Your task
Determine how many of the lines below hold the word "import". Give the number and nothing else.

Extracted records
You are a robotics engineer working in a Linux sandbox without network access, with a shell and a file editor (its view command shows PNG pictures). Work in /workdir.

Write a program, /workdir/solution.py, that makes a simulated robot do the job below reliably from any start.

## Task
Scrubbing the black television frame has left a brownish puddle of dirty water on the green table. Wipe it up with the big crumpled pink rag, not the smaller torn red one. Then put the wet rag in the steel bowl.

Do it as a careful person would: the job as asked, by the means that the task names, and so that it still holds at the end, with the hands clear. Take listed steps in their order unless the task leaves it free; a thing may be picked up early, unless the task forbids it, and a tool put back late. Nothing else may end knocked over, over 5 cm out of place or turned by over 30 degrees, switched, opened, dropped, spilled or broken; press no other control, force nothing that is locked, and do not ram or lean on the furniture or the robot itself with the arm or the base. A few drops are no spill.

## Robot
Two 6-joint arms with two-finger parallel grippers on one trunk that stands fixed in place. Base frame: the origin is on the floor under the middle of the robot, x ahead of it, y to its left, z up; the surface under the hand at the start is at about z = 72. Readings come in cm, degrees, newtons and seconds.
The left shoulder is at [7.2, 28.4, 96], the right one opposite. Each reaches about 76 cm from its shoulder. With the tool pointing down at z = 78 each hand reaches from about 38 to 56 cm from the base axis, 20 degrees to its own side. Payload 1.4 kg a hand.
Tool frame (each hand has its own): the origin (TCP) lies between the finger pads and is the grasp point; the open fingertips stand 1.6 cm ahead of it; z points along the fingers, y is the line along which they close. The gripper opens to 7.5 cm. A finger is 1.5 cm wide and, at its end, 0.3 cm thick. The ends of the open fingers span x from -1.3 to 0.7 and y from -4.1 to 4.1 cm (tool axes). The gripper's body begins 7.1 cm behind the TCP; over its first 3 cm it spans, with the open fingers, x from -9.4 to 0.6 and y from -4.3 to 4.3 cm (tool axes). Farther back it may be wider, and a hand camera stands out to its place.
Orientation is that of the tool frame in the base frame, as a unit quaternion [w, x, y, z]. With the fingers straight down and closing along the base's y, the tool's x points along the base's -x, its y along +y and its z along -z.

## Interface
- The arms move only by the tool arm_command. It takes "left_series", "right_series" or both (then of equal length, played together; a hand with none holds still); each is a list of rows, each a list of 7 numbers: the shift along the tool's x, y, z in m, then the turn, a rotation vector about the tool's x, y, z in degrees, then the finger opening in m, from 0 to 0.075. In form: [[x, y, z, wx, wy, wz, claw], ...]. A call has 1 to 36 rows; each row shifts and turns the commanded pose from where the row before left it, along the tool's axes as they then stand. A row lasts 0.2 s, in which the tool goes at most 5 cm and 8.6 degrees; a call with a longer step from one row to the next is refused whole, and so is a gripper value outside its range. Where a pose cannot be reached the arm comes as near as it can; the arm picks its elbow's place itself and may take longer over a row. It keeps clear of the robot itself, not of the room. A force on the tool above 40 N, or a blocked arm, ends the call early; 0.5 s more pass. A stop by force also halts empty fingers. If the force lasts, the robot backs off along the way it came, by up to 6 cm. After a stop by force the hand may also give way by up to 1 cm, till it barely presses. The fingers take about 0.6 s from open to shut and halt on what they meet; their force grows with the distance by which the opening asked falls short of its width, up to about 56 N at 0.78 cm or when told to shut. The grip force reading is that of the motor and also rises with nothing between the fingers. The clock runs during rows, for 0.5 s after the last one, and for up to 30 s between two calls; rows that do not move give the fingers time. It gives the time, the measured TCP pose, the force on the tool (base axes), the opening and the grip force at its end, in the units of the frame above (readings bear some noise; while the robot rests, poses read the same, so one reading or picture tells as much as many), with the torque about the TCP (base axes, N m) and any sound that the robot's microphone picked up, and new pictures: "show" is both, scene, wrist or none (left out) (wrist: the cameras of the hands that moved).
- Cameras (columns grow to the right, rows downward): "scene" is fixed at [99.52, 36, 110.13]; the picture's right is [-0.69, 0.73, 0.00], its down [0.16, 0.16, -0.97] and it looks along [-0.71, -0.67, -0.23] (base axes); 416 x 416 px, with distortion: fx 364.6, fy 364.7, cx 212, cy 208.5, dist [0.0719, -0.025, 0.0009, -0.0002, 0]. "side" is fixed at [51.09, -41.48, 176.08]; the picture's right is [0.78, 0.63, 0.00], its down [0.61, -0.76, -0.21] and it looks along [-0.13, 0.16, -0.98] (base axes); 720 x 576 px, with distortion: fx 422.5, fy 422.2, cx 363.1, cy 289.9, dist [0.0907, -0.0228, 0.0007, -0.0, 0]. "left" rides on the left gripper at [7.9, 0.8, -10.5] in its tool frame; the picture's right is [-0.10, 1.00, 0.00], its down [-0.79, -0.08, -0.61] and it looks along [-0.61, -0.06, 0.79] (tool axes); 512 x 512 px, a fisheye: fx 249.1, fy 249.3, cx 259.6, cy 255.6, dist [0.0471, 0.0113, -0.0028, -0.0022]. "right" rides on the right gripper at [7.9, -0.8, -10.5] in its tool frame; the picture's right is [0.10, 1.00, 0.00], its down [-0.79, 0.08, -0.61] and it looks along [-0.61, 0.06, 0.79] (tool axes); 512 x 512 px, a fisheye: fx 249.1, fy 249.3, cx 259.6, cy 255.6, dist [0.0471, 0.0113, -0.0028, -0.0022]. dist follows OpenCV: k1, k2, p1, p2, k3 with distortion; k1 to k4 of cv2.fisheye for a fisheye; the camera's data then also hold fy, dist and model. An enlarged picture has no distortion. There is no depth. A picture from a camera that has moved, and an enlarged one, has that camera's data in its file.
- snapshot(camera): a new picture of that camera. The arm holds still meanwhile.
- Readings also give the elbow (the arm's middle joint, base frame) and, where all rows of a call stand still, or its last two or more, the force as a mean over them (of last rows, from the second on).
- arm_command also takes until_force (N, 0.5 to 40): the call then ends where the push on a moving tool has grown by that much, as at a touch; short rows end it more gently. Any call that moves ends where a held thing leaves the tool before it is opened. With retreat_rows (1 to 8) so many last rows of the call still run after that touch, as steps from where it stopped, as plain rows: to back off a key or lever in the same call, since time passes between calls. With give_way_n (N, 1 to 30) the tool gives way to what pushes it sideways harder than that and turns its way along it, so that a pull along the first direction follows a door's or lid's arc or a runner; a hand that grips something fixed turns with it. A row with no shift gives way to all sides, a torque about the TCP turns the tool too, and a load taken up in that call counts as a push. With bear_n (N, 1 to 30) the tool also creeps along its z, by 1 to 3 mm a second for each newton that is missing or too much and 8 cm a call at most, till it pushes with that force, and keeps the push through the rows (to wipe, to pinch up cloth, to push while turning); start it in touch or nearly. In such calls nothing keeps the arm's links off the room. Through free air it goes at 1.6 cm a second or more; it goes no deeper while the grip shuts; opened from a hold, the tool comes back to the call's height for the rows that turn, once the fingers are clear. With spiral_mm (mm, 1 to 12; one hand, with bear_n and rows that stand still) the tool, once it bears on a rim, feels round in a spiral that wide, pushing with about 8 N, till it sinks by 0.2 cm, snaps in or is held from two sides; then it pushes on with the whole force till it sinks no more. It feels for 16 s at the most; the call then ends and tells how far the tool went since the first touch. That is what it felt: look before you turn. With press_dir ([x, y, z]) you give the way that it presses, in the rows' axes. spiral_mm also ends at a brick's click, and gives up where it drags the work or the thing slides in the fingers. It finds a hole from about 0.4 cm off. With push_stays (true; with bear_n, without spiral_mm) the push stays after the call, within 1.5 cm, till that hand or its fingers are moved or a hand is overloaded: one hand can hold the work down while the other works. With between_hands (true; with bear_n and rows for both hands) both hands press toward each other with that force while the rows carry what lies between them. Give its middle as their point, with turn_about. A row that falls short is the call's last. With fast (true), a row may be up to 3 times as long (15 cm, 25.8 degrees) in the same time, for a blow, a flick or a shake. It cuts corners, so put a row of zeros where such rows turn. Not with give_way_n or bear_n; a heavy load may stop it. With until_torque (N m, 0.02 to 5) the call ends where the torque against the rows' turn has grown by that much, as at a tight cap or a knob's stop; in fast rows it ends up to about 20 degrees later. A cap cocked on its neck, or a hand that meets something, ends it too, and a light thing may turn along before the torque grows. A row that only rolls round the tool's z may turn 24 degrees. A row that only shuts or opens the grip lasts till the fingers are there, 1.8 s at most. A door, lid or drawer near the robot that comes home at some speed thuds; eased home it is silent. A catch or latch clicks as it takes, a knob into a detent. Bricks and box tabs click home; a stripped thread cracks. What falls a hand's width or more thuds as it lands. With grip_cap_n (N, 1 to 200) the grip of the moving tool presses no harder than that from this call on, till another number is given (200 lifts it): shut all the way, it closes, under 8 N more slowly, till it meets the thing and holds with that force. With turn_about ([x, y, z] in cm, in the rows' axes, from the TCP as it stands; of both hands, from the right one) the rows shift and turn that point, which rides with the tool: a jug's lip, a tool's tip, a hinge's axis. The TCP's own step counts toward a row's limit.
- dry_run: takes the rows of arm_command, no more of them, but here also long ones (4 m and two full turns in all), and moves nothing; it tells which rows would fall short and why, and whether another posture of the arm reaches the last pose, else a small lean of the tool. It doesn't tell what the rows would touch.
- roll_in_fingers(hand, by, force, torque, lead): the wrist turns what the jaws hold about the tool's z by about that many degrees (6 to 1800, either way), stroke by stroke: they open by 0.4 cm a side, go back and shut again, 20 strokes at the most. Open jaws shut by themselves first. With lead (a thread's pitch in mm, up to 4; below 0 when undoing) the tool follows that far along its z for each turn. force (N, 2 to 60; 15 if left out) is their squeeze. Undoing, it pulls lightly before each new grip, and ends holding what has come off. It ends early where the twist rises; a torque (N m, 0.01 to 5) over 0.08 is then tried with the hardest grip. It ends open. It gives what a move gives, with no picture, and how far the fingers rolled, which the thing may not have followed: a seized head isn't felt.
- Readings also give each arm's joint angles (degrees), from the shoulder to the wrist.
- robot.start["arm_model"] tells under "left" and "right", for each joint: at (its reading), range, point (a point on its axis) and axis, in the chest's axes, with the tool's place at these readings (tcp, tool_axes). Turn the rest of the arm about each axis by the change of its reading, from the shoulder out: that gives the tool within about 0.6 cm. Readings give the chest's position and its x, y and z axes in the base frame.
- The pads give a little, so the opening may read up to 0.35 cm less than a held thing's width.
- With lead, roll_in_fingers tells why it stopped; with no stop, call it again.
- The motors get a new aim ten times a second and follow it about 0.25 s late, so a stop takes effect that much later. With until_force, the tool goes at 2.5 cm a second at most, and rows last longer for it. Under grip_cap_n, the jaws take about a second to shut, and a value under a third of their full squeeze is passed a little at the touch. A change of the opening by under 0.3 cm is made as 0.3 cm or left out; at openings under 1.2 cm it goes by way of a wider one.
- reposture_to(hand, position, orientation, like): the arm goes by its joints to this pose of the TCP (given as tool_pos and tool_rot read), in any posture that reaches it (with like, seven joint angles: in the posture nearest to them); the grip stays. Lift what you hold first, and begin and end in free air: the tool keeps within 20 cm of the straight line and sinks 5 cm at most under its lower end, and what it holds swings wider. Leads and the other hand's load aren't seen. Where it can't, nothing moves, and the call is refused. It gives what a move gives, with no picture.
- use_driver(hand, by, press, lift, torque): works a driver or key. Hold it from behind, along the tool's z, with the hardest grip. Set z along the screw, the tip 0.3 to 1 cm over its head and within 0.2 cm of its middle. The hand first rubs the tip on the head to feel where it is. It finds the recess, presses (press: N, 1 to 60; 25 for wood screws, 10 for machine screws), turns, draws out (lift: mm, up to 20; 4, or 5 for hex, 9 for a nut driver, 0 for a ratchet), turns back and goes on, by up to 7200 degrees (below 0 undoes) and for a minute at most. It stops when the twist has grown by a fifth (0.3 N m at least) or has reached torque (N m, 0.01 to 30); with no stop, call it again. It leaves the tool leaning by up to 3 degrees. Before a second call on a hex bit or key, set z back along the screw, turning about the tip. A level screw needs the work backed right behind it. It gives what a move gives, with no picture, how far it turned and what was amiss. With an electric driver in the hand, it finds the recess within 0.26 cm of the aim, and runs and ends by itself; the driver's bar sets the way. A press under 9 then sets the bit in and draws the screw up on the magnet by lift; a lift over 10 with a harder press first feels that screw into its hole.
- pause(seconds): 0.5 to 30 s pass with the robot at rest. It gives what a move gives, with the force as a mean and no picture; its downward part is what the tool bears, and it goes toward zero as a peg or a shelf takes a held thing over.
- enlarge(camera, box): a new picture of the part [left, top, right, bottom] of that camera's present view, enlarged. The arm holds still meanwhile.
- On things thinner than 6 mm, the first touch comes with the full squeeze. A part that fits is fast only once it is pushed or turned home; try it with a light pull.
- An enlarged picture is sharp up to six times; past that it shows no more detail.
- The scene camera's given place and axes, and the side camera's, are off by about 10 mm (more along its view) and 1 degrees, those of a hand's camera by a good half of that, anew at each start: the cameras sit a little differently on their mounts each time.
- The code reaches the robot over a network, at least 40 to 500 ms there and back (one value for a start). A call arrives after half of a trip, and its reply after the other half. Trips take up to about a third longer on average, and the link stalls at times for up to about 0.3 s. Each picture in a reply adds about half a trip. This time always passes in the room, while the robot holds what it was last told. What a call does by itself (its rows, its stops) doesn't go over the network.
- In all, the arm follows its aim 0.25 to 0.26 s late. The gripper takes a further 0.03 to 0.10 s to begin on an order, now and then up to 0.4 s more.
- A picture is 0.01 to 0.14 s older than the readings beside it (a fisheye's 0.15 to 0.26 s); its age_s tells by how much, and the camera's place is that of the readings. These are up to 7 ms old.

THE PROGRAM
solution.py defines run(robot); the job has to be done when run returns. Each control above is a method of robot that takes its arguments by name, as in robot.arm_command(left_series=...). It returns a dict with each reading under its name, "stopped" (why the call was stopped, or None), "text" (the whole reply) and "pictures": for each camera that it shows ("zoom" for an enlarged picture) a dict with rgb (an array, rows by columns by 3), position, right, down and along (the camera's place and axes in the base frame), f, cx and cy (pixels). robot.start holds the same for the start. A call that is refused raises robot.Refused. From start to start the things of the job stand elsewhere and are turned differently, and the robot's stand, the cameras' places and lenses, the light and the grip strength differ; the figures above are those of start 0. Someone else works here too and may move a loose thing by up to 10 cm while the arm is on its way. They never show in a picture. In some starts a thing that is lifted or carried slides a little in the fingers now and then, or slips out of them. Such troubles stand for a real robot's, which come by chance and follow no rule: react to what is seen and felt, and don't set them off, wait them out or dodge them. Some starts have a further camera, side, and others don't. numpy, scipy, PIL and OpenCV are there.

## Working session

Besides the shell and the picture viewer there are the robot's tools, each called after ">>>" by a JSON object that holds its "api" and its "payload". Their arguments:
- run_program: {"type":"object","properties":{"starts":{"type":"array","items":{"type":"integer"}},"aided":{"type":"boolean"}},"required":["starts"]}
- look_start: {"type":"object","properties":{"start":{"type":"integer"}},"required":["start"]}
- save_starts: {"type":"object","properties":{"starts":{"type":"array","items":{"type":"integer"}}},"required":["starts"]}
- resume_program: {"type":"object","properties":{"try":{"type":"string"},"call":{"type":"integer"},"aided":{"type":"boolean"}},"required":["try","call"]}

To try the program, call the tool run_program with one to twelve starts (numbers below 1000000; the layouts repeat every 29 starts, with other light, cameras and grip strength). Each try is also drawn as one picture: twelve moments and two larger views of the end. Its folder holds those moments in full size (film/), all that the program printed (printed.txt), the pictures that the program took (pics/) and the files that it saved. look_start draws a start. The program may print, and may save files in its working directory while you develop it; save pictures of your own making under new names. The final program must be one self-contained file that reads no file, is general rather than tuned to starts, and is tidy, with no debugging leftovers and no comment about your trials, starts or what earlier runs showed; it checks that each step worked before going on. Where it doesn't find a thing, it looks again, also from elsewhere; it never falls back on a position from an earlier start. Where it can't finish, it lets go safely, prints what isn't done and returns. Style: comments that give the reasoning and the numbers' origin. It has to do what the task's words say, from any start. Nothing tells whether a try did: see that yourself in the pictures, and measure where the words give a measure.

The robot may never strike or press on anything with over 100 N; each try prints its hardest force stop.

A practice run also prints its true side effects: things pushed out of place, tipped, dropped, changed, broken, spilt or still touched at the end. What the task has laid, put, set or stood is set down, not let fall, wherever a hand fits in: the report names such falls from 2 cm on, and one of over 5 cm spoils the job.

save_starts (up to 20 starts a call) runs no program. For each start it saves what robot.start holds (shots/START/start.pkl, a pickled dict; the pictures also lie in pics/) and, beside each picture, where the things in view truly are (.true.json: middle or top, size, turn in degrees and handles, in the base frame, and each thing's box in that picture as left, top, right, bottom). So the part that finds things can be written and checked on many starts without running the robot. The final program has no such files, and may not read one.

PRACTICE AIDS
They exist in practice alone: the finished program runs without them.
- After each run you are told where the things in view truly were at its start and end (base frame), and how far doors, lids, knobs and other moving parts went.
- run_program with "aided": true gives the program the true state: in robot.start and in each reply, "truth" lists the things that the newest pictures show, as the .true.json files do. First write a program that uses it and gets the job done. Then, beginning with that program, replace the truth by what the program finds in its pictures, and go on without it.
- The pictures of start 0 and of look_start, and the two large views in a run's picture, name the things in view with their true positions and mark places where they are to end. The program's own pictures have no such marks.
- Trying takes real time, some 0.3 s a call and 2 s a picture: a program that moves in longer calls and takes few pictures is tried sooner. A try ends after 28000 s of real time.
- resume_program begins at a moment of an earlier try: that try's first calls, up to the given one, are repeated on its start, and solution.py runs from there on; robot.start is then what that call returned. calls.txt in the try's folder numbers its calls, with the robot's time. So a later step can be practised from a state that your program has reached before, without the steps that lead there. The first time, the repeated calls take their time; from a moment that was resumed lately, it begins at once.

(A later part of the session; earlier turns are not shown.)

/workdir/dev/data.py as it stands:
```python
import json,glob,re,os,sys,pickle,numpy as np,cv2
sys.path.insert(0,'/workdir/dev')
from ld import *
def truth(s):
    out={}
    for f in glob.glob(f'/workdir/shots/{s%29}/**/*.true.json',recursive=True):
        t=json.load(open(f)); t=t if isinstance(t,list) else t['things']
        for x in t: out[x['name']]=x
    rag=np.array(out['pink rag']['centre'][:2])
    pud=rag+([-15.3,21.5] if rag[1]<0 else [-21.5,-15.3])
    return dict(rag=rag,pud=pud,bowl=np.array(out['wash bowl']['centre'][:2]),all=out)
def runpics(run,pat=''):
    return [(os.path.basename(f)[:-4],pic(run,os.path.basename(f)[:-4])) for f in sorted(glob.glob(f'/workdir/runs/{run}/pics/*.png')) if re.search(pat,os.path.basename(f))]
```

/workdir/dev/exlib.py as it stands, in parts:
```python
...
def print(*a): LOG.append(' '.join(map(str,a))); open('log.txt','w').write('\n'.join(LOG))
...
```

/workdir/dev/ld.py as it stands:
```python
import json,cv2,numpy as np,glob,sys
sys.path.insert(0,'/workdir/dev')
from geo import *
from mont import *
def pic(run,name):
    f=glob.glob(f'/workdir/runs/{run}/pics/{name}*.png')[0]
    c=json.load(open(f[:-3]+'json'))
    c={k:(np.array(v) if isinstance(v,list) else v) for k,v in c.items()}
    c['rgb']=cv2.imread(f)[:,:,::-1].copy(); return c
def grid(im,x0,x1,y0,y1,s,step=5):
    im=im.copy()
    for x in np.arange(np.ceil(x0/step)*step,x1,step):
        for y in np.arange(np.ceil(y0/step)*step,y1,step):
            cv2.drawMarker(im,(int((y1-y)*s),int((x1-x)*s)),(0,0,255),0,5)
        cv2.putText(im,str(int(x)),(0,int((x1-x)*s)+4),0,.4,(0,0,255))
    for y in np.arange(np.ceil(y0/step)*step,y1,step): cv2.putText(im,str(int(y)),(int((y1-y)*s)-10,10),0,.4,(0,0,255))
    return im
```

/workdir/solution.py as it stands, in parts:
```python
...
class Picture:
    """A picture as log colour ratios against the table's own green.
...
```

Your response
5